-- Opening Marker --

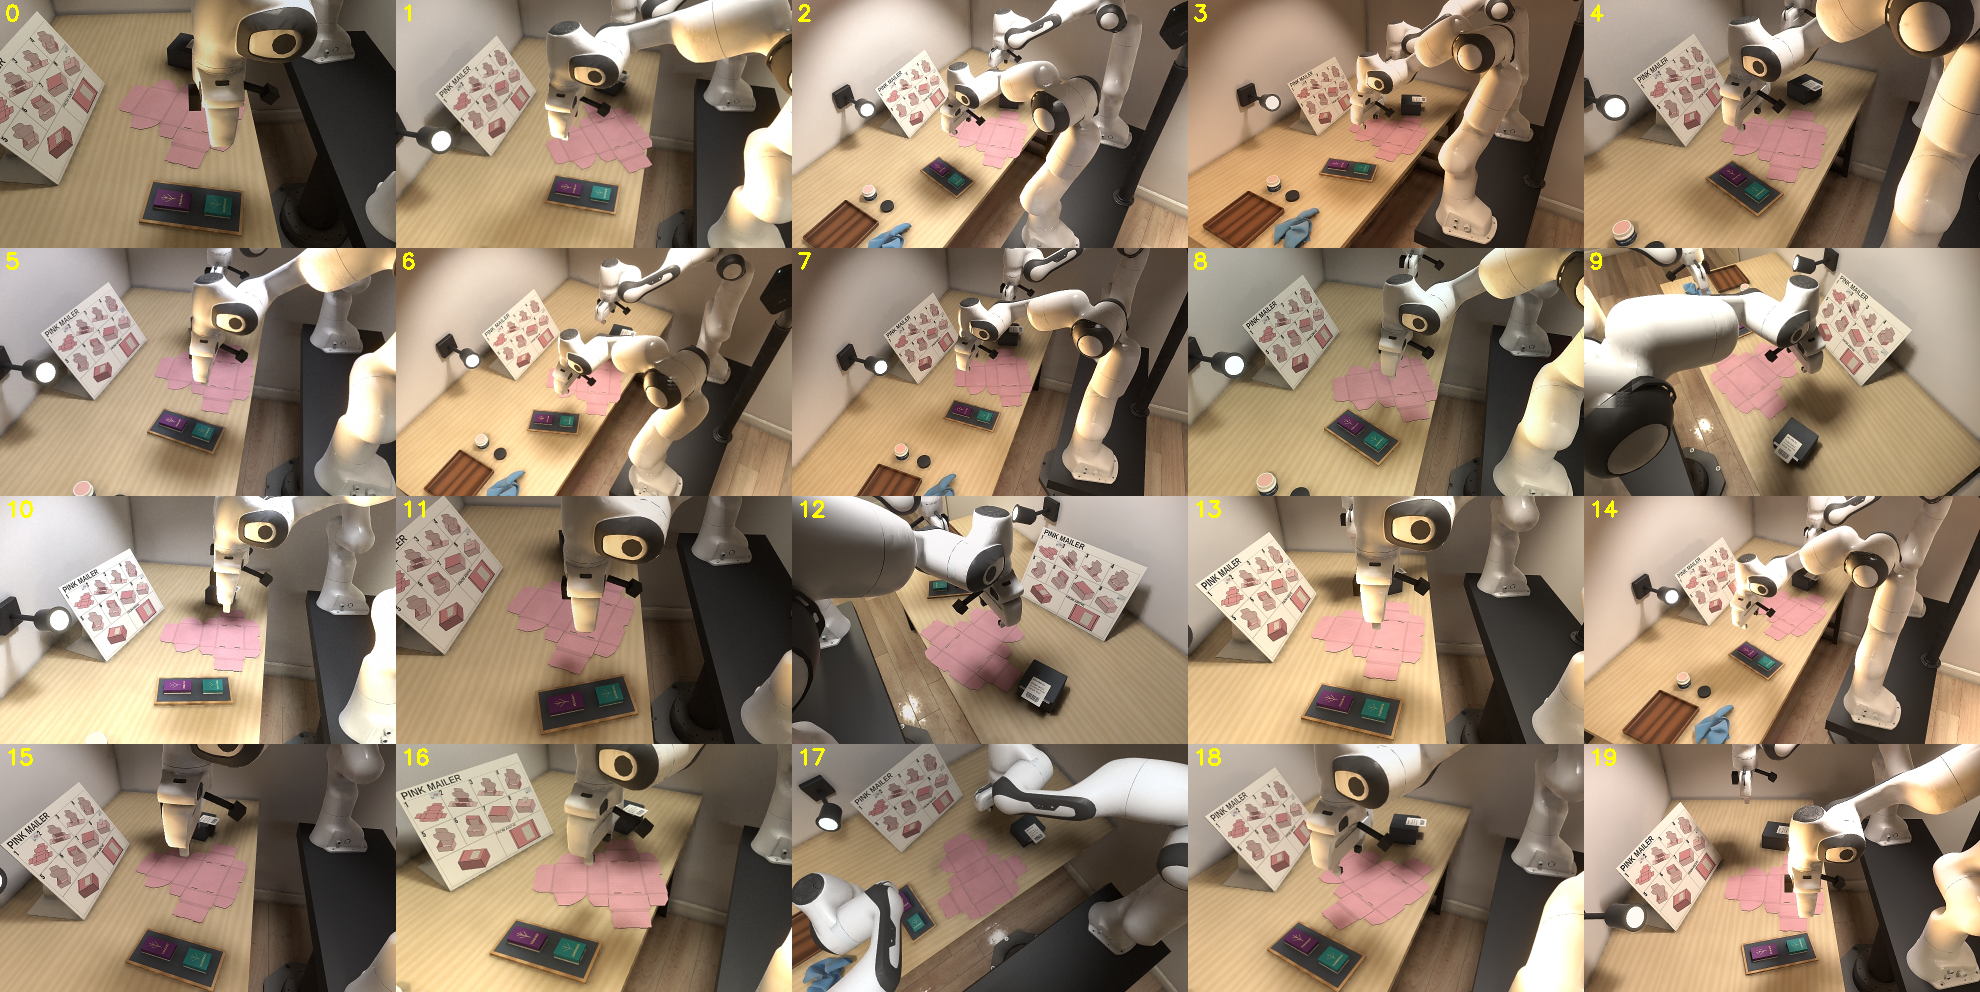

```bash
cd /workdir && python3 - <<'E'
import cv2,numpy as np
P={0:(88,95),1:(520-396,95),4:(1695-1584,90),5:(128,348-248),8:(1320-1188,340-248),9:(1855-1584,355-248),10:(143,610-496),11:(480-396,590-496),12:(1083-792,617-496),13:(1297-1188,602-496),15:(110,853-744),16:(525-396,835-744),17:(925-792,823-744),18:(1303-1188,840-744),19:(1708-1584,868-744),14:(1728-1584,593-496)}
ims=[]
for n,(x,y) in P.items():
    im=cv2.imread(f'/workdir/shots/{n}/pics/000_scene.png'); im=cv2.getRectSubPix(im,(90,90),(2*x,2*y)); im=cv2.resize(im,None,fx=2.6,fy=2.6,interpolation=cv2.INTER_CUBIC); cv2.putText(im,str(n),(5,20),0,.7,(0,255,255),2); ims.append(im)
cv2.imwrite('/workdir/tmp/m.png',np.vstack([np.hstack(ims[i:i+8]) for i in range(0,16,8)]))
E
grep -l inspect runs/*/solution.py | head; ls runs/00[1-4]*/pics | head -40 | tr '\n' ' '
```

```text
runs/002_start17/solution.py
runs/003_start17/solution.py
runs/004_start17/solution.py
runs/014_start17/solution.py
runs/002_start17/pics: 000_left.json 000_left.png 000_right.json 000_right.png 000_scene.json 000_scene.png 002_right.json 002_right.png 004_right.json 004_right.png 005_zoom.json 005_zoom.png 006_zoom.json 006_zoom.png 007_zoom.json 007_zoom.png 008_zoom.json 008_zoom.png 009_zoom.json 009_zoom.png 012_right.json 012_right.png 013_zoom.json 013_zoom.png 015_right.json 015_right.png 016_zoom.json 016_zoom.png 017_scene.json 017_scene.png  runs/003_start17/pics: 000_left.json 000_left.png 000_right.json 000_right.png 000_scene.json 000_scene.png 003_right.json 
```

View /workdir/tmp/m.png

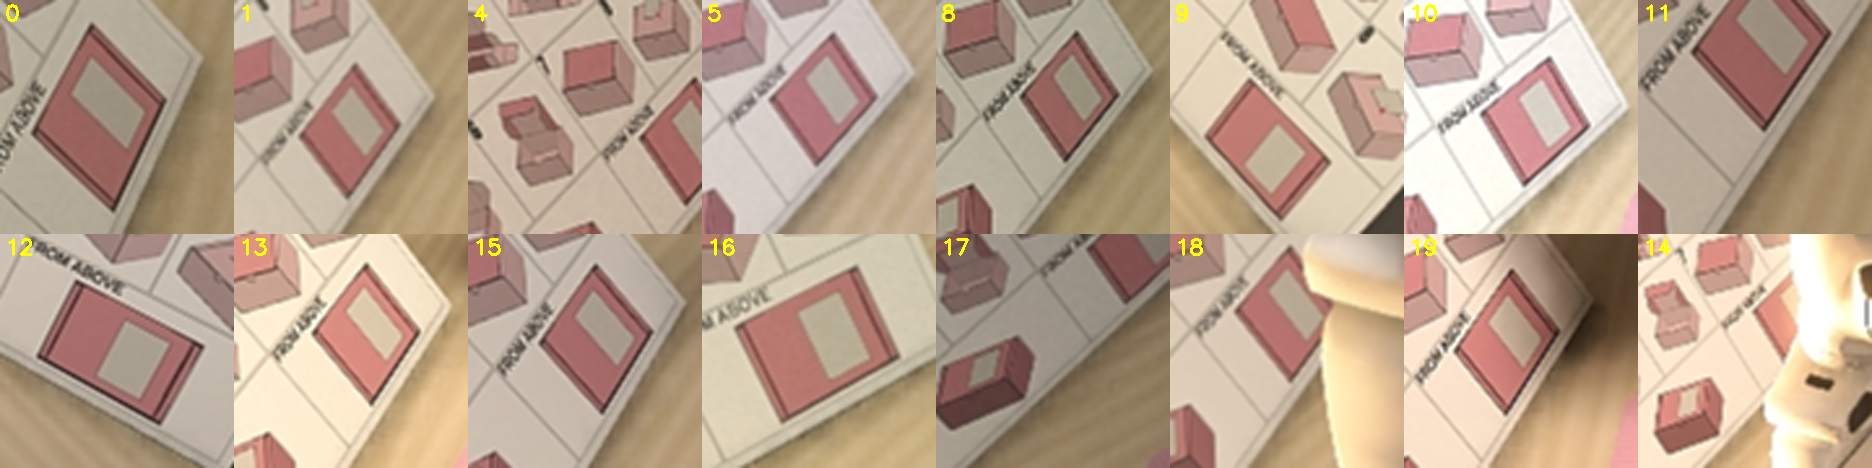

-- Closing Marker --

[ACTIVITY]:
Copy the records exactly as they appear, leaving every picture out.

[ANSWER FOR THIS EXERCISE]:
```bash
cd /workdir && python3 - <<'E'
import cv2,numpy as np
P={0:(88,95),1:(520-396,95),4:(1695-1584,90),5:(128,348-248),8:(1320-1188,340-248),9:(1855-1584,355-248),10:(143,610-496),11:(480-396,590-496),12:(1083-792,617-496),13:(1297-1188,602-496),15:(110,853-744),16:(525-396,835-744),17:(925-792,823-744),18:(1303-1188,840-744),19:(1708-1584,868-744),14:(1728-1584,593-496)}
ims=[]
for n,(x,y) in P.items():
    im=cv2.imread(f'/workdir/shots/{n}/pics/000_scene.png'); im=cv2.getRectSubPix(im,(90,90),(2*x,2*y)); im=cv2.resize(im,None,fx=2.6,fy=2.6,interpolation=cv2.INTER_CUBIC); cv2.putText(im,str(n),(5,20),0,.7,(0,255,255),2); ims.append(im)
cv2.imwrite('/workdir/tmp/m.png',np.vstack([np.hstack(ims[i:i+8]) for i in range(0,16,8)]))
E
grep -l inspect runs/*/solution.py | head; ls runs/00[1-4]*/pics | head -40 | tr '\n' ' '
```

```text
runs/002_start17/solution.py
runs/003_start17/solution.py
runs/004_start17/solution.py
runs/014_start17/solution.py
runs/002_start17/pics: 000_left.json 000_left.png 000_right.json 000_right.png 000_scene.json 000_scene.png 002_right.json 002_right.png 004_right.json 004_right.png 005_zoom.json 005_zoom.png 006_zoom.json 006_zoom.png 007_zoom.json 007_zoom.png 008_zoom.json 008_zoom.png 009_zoom.json 009_zoom.png 012_right.json 012_right.png 013_zoom.json 013_zoom.png 015_right.json 015_right.png 016_zoom.json 016_zoom.png 017_scene.json 017_scene.png  runs/003_start17/pics: 000_left.json 000_left.png 000_right.json 000_right.png 000_scene.json 000_scene.png 003_right.json 
```

View /workdir/tmp/m.png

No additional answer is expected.